SINGAPORE - The transition to the next-generation Electronic Road Pricing (ERP) system is delayed yet again - this time by the global chip shortage.
The Land Transport Authority (LTA) said on Wednesday (Nov 17) that the roll-out - last planned for end-2021 - will now happen in the second half of 2023.
The authority said the chip shortage is expected to end only around end-2022 and early 2023.
The initial plan was to start replacing the current ERP in-vehicle units with new on-board units (OBUs) last year. This was eventually pushed to the end of this year because of the Covid-19 pandemic.
As installation of OBUs - involving almost one million vehicles - would take 18 months, the new ERP system is unlikely to be switched on until at least 2025.
The new satellite-based ERP system will replace the current 23-year-old system, which LTA previously said was reaching the end of its operational life.
It will have more features than the current one.
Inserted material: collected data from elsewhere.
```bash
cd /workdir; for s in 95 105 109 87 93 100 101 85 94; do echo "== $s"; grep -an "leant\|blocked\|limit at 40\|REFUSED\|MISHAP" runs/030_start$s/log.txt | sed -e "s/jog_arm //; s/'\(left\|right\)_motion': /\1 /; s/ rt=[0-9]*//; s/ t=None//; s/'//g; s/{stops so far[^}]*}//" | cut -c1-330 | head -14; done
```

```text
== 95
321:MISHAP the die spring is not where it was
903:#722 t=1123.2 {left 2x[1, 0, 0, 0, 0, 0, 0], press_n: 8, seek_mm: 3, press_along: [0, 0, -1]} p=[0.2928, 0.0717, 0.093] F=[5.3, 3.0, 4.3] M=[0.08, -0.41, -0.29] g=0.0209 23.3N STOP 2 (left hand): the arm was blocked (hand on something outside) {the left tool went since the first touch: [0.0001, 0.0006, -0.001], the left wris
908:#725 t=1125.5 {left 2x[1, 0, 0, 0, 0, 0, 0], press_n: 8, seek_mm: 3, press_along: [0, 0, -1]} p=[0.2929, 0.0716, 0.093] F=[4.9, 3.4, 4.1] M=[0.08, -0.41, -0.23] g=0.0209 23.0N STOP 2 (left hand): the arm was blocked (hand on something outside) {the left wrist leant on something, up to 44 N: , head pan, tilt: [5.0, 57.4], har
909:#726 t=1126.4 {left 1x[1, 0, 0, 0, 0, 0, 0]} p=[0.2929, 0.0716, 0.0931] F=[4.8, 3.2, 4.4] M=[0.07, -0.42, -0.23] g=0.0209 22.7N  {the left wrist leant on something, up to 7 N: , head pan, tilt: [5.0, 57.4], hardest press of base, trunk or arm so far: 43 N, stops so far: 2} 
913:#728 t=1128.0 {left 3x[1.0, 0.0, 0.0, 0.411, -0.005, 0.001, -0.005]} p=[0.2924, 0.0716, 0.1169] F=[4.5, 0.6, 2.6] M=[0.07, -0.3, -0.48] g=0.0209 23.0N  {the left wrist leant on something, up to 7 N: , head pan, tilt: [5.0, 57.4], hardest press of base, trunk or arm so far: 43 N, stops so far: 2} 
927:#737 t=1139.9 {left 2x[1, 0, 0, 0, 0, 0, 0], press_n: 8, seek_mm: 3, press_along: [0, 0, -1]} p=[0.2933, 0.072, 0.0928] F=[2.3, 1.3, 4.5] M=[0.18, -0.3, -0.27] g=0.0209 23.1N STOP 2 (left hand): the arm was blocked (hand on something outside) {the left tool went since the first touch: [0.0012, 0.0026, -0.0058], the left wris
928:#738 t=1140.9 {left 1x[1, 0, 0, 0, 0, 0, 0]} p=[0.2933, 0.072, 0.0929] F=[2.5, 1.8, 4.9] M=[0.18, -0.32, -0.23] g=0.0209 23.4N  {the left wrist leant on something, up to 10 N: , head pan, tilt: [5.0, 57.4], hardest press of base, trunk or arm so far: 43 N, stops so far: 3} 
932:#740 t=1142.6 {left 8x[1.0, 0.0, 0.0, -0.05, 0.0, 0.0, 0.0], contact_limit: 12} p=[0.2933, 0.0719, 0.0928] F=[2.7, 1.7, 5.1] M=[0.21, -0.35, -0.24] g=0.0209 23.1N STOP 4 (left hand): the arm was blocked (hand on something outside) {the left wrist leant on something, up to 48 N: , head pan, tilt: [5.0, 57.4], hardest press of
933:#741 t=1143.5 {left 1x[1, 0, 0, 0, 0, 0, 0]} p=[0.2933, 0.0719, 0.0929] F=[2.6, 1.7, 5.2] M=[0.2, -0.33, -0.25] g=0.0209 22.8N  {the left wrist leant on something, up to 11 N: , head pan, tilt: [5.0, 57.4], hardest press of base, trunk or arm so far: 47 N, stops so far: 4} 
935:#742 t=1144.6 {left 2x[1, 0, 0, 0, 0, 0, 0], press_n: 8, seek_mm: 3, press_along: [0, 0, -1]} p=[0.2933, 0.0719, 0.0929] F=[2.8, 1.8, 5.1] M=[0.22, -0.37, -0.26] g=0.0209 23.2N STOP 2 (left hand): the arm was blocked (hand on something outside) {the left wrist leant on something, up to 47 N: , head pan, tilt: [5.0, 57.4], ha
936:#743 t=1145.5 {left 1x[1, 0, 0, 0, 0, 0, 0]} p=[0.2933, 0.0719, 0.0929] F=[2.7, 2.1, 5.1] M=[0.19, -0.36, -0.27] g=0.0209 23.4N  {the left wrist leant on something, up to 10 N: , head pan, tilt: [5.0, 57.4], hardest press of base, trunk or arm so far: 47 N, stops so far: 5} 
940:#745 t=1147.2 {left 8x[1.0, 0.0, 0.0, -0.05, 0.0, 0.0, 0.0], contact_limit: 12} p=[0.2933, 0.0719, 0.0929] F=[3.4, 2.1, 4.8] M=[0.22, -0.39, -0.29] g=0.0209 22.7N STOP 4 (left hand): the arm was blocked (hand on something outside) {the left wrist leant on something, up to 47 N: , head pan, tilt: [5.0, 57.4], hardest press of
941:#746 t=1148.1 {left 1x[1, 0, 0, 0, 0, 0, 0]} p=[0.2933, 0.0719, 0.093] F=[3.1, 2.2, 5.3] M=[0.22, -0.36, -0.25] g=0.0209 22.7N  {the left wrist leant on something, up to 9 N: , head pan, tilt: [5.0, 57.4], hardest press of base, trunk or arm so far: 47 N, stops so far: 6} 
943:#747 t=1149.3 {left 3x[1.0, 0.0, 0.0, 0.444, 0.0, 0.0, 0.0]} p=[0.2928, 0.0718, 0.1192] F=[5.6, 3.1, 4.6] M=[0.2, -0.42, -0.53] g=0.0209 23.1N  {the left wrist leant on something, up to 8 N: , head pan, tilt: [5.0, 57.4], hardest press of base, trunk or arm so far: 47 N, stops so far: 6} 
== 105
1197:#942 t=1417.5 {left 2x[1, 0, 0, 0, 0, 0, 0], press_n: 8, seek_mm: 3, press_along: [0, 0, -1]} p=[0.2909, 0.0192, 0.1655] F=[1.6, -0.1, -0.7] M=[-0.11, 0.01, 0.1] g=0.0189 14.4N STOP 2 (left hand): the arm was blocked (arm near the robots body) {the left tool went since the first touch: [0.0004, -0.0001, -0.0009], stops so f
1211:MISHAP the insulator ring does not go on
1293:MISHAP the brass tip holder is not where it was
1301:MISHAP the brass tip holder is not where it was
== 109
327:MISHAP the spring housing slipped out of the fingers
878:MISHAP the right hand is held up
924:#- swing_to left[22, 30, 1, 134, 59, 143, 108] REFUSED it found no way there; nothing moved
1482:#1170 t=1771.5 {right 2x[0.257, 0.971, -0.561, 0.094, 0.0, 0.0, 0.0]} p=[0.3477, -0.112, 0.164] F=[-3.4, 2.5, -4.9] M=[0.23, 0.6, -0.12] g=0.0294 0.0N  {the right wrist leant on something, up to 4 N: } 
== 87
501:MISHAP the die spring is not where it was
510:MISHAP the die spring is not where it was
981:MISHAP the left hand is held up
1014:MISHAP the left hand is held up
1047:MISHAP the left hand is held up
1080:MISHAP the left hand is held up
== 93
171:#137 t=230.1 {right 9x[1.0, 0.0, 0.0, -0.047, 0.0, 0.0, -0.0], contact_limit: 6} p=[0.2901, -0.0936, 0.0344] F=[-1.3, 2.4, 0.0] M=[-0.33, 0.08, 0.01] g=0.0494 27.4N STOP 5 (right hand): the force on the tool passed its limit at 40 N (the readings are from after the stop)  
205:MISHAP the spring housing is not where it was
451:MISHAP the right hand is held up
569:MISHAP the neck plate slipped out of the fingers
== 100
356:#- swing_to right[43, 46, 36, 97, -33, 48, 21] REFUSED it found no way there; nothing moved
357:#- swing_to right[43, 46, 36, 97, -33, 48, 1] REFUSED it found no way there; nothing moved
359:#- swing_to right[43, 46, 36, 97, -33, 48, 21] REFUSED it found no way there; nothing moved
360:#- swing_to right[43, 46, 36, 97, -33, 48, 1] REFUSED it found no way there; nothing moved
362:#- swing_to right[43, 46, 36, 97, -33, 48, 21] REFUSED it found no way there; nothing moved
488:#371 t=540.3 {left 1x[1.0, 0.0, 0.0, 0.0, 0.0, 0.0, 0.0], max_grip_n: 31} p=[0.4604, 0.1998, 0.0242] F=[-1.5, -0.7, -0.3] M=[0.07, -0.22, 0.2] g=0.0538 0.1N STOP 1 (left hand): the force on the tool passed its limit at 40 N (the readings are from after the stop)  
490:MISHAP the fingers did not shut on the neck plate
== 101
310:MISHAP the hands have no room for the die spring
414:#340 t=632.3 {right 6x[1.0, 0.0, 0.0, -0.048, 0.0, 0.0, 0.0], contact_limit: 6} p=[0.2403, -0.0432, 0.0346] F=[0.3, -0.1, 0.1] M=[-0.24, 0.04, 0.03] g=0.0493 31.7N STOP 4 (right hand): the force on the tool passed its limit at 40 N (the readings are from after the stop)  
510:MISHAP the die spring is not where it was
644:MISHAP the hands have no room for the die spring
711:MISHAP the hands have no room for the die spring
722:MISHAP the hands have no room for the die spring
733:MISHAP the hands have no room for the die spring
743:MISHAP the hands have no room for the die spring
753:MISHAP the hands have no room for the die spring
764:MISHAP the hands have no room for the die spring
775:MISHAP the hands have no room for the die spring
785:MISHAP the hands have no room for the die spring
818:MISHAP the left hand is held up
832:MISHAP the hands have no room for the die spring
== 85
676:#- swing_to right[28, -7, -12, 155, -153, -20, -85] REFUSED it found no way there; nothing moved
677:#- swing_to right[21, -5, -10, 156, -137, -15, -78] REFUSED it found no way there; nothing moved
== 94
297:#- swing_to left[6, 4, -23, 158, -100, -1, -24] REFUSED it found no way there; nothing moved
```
Besides providing information on ERP charging locations and rates, the OBU will provide information such as real-time road traffic updates as well as locations of nearby school zones and Silver Zones, LTA had said.
The killer application of the new system is its ability to charge for distance travelled. LTA, however, had indicated earlier that this function would not be rolled out initially.
But Deputy Prime Minister Heng Swee Keat announced last year that the distance-charging function was still "several years away".
In a joint press release with system contractors NCS and Mitsubishi Heavy Industries, LTA explained that the pandemic had boosted global demand for microchips.
More people bought electronic devices to work or study from home. Lockdowns also led to the suspension of operations in major semiconductor foundries across multiple countries.
LTA said this "severely impacted the production of electronic devices across multiple sectors, from consumer electronics to industrial machines and automotive".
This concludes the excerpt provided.